Tell the matter partner you assume each document will take no more than two hours to prepare– unless they explain why they need more time before doing the work.
This exercise will help you avoid oversights and give you a good overview of what work is in hand. It also avoids you having to rely on the leaver’s memory being perfect.
Accounting
Working with the leaver and the accounts department, familiarise yourself with:
- What work needs to be invoiced and what bills are as yet unpaid - get them to approve and sign off on all of the work that they have commissioned or to provide reasons why not that you can action before they leave;
- Invoices raised but in dispute. Ascertain how much is in dispute and why, the current status of the dispute, next steps, and knowledge of other party and get a copy of the most recent correspondence between the parties;
- Any uninvoiced work known to be uncontentious. Establish when this work will be invoiced;
- Uninvoiced work that is in dispute. Find out why, what the current status is, what the next steps are and get a copy of the most recent correspondence;
- Work uninvoiced for unknown reasons.
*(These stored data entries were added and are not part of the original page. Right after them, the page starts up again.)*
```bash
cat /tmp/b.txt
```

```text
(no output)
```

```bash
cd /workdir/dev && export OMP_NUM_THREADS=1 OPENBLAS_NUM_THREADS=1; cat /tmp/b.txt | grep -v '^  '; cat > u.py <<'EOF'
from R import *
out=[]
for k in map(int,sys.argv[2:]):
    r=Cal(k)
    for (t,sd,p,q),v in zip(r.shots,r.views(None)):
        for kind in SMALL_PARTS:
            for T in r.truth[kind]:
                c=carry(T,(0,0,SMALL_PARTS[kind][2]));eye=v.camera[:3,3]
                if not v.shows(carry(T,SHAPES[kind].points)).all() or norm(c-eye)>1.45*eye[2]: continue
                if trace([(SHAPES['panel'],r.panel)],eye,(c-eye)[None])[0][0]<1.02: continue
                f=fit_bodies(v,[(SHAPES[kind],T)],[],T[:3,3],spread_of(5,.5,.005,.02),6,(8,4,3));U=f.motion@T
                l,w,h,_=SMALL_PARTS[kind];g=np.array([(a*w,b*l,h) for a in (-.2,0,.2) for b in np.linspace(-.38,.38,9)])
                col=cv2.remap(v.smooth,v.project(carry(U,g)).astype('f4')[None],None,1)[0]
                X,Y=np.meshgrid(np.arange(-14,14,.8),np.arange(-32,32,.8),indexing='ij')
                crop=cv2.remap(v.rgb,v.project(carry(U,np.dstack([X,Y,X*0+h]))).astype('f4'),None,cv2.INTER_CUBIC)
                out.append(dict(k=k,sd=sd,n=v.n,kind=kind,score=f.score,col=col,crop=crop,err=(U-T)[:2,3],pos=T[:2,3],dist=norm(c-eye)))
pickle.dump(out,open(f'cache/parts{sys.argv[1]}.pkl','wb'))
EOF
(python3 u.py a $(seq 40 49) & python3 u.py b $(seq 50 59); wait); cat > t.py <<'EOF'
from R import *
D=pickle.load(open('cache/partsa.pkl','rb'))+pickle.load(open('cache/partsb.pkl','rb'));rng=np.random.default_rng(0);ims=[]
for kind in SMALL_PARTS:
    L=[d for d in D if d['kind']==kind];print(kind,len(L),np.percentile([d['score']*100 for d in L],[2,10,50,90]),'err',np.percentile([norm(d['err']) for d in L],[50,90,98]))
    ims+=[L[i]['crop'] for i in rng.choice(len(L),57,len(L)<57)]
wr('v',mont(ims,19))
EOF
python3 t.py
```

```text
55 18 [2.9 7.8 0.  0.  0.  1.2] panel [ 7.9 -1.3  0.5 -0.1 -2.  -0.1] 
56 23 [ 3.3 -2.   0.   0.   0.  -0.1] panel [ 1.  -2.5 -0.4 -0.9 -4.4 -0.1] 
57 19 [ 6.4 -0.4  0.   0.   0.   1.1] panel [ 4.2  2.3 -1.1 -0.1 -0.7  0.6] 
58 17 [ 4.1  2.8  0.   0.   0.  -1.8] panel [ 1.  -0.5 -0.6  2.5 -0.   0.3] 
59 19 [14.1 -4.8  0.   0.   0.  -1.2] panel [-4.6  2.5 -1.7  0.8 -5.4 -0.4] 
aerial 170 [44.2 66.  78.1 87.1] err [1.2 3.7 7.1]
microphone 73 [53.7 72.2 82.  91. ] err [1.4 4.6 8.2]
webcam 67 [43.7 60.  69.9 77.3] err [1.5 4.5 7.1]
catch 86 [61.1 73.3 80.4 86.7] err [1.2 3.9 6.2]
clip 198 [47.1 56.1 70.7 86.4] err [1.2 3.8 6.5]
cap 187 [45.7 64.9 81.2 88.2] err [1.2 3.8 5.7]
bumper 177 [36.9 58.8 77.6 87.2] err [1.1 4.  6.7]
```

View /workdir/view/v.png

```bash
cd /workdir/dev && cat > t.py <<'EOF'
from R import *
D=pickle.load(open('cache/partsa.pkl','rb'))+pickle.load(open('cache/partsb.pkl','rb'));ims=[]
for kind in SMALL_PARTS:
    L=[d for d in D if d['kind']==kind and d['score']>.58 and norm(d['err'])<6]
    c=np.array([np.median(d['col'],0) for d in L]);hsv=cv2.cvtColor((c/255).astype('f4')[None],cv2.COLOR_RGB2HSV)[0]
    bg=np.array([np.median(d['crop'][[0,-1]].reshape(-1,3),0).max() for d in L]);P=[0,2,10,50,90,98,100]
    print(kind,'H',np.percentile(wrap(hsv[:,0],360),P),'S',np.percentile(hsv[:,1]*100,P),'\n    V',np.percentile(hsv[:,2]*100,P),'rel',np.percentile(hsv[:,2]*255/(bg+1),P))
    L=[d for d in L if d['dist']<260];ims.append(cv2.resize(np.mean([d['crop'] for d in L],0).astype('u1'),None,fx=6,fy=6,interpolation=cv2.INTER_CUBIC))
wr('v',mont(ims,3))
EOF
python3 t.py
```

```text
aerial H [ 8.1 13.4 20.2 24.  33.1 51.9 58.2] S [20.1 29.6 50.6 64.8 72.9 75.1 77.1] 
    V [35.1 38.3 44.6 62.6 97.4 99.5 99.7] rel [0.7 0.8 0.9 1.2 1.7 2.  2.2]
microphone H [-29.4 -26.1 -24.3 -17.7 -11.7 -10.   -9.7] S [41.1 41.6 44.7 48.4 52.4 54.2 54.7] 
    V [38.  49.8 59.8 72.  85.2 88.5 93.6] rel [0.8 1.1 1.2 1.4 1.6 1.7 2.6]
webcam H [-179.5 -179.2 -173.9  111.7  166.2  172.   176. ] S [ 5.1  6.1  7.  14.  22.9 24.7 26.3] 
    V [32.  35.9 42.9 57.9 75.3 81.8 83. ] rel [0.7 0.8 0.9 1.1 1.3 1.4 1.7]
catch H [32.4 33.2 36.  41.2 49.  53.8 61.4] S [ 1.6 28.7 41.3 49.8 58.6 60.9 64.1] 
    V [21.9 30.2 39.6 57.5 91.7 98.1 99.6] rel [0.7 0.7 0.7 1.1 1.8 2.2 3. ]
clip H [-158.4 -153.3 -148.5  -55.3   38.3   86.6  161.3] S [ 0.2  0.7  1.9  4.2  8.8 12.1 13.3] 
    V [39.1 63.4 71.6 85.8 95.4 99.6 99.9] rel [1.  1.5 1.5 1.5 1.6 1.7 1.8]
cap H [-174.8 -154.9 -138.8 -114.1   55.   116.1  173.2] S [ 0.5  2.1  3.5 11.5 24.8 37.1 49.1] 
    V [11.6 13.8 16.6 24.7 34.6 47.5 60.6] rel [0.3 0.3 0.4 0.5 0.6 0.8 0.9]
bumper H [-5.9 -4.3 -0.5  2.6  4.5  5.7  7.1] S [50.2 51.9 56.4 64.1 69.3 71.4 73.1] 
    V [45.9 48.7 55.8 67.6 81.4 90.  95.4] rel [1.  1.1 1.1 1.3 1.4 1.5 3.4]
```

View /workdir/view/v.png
Again find out why, what the status is, decide on next steps and get copies of relevant correspondence; and
- Other accounts-related issues, such as legal software licence fees due, other legal department bills and any personal expenses and travel costs the leaver has incurred or committed to and trade body, knowledge banks and other services that the individual may have subscribed to at the company's expense for their work.
Contacts
Ensure any handover of a professional address book covers the who, the what, the why and the when and includes:
- Internal contacts;
- Clients;
- Advisors – check the contractual status with advisors and the timing and reason for the most recent contact;
- Project owners and other key stakeholders;
- Regulatory contacts; and
- All other contacts necessary to the smooth running of the in-house legal department.
Filing
- Find out where the physical files are stored, how they’re ordered, how complete and up to date they are and who else has access to them.
- Assess the indexing of the physical archive, whether on or off site. Find out how to access the archive and check that record retention policies are compliant and adhered to. Also, ask if there’s anything in the archive subject to legal hold for litigation or regulatory purposes.
- Ascertain if there are any live deal rooms for M&A or disclosure spaces (physical or virtual) for litigation. If so, where are they, who has access, who’s paying, how are they managed, and how long will they be available?
- Find out who owns your organisation’s relationship with bodies such as Companies House, data protection registrars, patent registries and trade mark registries. Note what needs filing, renewing and paying for in the next three months. Do the same for licensed software.
- Ensure you fully understand and will still be able to access formal electronic filing systems, such as Sharepoint, Share Drives and your organisation’s intranet after the leaver has departed. Assess any work necessary to bring the systems up to date.
- Assure yourself that the leaver has cleaned their computer hard drives, structured the remaining files and walked you through them. In the worst case, ensure you can access the files after the employee has left. Ask the leaver to:
- Leave their emails available for you to access; and
- Sign a written acceptance that their email account and computer drives will remain frozen but accessible to you for six months after their leaving date.
This checklist is not exhaustive and, depending on your organisation, you may wish to add to this document. If so, do let us know, so we can keep this resource as up-to-date and as helpful as possible.
Conclusion
When a senior in-house lawyer leaves an organisation, there’ll be a lot for you, as their manager or departmental head need to think about. From terminating their roles on committees and boards, through internal and external messaging, to accessing files and emails, you’ll have a range of administrative tasks to take care of. Keep this checklist handy to remind you of the key considerations. And, if you add to it - share your additions with us we can keep this resource useful to the wider in-house community.